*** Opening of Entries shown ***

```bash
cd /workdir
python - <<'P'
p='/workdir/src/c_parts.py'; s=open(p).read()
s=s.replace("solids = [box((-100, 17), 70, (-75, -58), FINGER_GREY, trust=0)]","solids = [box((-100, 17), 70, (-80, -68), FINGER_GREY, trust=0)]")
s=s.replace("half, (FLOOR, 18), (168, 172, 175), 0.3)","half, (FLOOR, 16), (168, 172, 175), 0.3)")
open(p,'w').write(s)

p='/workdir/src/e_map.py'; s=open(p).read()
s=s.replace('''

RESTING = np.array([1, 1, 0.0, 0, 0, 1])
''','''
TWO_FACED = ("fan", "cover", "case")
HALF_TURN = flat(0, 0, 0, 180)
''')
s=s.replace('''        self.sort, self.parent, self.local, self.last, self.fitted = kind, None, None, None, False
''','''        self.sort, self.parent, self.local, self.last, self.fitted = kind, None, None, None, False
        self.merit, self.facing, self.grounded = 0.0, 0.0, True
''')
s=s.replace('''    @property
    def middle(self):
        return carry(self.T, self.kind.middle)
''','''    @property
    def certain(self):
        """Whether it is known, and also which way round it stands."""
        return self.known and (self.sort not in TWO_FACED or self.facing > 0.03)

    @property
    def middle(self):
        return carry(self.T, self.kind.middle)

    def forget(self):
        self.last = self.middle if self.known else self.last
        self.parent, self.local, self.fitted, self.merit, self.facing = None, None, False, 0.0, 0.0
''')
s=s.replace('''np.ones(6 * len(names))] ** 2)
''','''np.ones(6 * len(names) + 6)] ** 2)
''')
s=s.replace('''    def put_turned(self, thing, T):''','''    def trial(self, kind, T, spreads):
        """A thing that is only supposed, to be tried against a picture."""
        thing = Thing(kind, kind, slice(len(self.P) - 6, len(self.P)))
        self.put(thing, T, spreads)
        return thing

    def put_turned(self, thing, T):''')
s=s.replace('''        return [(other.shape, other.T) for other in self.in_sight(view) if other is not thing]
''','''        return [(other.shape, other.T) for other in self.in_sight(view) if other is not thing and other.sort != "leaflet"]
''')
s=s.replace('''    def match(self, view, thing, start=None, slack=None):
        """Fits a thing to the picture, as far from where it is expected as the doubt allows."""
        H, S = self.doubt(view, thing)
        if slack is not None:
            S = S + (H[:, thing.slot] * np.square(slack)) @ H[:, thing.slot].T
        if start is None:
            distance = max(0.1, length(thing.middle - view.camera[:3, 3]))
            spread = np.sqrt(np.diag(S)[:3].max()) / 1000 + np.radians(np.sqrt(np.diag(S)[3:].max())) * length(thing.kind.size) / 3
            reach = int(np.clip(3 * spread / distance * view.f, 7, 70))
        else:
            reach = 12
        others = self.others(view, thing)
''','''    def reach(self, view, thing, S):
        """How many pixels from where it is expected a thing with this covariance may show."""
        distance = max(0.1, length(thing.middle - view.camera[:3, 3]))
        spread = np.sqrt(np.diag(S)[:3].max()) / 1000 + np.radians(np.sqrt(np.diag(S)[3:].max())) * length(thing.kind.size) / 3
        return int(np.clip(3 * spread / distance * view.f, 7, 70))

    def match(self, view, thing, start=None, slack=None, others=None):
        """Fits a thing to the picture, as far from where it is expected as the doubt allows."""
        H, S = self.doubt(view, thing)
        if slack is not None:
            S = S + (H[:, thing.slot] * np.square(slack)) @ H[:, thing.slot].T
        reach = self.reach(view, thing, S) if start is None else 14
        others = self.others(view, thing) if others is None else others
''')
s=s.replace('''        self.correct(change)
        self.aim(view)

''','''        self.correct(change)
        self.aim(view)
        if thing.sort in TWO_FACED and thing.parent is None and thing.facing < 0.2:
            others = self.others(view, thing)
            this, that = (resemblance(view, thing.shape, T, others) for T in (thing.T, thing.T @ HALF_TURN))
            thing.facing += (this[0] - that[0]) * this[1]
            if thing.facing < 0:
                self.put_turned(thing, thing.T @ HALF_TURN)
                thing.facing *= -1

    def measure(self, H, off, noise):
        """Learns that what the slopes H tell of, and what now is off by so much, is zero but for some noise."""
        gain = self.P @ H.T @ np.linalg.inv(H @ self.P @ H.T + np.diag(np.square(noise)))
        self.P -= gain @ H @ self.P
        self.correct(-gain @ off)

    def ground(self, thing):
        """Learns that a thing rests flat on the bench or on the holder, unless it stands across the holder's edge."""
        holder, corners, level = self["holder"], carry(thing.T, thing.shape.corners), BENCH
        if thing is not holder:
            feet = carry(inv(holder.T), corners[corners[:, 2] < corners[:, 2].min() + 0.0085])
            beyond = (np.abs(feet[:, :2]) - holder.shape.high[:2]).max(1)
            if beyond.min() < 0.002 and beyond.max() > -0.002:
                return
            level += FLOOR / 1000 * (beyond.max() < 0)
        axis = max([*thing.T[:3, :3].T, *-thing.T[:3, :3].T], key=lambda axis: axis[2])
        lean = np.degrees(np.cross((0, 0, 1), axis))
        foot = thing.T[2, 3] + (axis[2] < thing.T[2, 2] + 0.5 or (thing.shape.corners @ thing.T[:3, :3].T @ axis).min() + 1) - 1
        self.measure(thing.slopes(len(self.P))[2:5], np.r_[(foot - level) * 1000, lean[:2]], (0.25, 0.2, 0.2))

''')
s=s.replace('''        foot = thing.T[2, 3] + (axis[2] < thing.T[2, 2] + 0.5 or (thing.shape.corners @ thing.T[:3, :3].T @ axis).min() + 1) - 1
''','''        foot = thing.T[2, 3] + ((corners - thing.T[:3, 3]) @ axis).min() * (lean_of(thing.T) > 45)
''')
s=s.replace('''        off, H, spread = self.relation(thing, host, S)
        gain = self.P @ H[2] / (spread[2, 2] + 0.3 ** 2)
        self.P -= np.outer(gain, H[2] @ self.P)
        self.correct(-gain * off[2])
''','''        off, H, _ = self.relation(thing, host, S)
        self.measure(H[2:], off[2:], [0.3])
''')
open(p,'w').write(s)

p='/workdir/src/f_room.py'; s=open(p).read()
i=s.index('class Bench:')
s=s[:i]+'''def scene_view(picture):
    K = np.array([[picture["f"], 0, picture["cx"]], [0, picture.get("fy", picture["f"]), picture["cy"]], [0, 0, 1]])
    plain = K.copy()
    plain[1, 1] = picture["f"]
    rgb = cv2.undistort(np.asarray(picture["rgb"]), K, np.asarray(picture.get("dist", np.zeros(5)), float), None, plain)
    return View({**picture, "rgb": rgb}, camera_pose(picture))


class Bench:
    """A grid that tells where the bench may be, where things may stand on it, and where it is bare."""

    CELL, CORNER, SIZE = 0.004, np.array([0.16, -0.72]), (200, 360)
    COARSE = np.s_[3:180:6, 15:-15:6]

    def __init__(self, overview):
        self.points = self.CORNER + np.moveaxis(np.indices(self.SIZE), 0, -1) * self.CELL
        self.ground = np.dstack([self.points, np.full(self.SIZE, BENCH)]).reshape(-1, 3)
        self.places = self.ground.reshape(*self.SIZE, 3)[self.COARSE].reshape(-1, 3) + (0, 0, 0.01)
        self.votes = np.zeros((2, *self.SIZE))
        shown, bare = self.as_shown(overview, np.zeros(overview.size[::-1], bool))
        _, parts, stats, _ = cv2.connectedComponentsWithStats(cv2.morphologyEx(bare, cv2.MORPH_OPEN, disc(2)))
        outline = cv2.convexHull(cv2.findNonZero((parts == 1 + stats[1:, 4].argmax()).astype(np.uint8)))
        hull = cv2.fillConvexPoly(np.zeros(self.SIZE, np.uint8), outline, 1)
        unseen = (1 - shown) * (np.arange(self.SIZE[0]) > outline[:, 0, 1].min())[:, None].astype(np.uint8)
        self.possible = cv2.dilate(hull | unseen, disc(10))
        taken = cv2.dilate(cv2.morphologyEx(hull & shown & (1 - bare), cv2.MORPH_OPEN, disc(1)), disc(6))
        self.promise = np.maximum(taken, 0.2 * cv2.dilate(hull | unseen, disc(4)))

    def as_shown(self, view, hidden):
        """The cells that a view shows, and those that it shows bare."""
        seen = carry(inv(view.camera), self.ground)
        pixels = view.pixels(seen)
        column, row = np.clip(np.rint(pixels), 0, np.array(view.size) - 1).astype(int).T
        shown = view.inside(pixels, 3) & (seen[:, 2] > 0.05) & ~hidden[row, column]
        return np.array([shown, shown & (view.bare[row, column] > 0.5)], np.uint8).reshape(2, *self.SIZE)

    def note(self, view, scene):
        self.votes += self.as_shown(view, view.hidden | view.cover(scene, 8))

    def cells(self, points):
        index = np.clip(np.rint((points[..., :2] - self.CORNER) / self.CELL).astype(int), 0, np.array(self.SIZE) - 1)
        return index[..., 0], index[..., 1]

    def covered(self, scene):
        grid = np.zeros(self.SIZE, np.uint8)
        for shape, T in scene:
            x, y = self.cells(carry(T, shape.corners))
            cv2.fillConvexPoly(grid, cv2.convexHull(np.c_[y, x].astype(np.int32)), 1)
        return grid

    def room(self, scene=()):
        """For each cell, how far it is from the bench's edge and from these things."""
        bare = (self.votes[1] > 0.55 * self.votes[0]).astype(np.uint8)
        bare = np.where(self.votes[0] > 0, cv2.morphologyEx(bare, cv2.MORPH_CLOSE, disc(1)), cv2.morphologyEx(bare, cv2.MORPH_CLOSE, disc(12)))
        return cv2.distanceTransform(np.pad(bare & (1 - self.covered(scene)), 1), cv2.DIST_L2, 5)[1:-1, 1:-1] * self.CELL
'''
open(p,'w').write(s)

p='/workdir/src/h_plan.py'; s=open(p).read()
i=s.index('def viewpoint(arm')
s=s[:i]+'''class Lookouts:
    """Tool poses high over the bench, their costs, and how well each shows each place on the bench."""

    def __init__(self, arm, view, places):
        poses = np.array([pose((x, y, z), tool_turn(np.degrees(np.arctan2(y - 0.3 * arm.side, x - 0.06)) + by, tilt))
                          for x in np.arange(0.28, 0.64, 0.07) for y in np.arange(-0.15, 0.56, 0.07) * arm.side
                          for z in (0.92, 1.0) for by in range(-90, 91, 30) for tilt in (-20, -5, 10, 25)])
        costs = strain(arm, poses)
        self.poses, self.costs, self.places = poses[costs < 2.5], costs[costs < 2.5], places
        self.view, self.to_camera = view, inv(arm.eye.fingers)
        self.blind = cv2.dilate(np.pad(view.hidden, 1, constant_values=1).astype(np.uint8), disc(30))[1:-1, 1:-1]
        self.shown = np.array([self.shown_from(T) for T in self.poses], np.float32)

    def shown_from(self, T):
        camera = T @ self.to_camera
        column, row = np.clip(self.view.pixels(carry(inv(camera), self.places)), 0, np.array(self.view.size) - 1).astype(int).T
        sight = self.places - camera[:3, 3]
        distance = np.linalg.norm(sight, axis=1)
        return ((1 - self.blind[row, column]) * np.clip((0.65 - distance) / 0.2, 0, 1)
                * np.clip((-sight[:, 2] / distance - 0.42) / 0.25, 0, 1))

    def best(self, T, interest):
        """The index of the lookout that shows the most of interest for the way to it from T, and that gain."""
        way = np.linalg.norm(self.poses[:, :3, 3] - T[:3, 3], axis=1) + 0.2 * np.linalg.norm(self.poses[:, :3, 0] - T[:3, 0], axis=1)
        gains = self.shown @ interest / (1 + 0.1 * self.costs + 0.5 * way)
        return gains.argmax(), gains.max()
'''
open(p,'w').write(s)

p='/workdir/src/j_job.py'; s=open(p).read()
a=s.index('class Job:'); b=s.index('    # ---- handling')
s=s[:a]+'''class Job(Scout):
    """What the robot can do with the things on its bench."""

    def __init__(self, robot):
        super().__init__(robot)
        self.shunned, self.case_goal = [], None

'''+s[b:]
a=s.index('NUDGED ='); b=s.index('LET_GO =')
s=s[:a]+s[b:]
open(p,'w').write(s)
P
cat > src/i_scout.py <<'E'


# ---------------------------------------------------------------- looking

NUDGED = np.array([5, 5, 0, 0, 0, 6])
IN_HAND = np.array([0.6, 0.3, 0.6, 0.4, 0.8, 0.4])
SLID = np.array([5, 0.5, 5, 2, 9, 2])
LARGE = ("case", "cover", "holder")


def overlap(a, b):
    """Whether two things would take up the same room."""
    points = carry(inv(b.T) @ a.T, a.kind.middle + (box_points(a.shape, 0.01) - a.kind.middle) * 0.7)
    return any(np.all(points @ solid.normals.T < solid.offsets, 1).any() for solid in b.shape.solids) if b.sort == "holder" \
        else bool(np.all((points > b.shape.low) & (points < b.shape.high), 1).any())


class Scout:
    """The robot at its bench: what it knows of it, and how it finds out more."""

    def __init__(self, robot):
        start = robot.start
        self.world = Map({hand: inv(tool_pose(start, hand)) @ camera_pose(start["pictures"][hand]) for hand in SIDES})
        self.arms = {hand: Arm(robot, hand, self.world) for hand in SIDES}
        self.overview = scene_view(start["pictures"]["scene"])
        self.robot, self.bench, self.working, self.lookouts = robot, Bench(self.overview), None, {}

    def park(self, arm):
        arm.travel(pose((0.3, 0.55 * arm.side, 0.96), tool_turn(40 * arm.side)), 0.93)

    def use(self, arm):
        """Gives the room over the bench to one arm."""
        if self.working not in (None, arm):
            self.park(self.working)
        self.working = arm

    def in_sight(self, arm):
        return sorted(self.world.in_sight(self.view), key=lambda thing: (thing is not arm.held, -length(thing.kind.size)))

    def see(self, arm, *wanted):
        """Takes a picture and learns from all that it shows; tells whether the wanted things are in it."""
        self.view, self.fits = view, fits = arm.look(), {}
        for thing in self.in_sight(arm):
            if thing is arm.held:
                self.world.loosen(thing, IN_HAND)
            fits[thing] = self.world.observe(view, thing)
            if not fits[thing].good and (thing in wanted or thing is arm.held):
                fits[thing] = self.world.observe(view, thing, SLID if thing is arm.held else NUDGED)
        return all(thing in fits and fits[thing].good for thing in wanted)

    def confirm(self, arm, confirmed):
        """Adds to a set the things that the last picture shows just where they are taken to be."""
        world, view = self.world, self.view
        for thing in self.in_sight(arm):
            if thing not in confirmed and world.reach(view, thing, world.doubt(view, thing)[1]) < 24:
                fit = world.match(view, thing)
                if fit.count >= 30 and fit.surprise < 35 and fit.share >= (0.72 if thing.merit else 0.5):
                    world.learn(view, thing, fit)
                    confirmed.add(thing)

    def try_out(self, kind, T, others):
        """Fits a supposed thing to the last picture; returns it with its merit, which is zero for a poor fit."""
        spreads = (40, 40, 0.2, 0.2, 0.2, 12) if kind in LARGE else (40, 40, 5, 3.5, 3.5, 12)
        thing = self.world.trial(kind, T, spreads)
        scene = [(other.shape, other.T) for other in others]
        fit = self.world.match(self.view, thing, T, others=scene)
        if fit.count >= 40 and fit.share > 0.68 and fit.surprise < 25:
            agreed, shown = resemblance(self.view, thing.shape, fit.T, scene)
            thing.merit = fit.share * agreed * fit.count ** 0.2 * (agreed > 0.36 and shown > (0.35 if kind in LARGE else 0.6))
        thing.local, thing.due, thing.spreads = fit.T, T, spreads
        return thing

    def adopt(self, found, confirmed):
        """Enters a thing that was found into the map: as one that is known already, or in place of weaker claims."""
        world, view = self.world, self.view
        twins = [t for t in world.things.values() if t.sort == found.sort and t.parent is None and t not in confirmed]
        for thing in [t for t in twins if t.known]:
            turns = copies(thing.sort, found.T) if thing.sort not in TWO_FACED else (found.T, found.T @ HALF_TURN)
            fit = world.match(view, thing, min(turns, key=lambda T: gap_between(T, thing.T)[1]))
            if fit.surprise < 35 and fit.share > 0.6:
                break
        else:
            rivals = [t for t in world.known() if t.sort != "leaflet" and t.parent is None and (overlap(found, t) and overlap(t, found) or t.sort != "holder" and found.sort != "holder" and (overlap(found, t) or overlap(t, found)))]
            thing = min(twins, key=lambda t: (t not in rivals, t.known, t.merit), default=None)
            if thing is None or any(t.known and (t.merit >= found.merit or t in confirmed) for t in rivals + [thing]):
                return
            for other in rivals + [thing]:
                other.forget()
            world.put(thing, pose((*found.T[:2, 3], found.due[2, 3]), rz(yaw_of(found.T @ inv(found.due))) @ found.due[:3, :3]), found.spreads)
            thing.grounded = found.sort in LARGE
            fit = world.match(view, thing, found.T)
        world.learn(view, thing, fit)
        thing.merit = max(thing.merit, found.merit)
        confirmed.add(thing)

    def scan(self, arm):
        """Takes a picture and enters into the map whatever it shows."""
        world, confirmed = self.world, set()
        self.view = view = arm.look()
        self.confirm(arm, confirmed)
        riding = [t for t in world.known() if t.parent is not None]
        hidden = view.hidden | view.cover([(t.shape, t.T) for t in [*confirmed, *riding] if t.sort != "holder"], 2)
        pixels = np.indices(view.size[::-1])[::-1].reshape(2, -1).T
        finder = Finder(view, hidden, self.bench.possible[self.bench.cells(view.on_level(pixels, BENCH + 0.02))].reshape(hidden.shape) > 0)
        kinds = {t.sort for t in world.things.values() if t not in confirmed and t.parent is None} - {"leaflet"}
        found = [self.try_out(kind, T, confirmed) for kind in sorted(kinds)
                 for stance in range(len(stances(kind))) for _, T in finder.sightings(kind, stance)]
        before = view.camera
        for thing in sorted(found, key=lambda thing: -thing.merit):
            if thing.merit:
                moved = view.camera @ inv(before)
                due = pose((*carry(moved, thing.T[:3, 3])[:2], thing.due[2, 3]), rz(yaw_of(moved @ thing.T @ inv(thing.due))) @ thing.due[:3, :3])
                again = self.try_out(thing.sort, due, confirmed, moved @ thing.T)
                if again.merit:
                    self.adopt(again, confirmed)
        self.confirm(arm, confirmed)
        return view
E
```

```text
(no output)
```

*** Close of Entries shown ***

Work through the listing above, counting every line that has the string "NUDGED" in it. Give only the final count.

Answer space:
3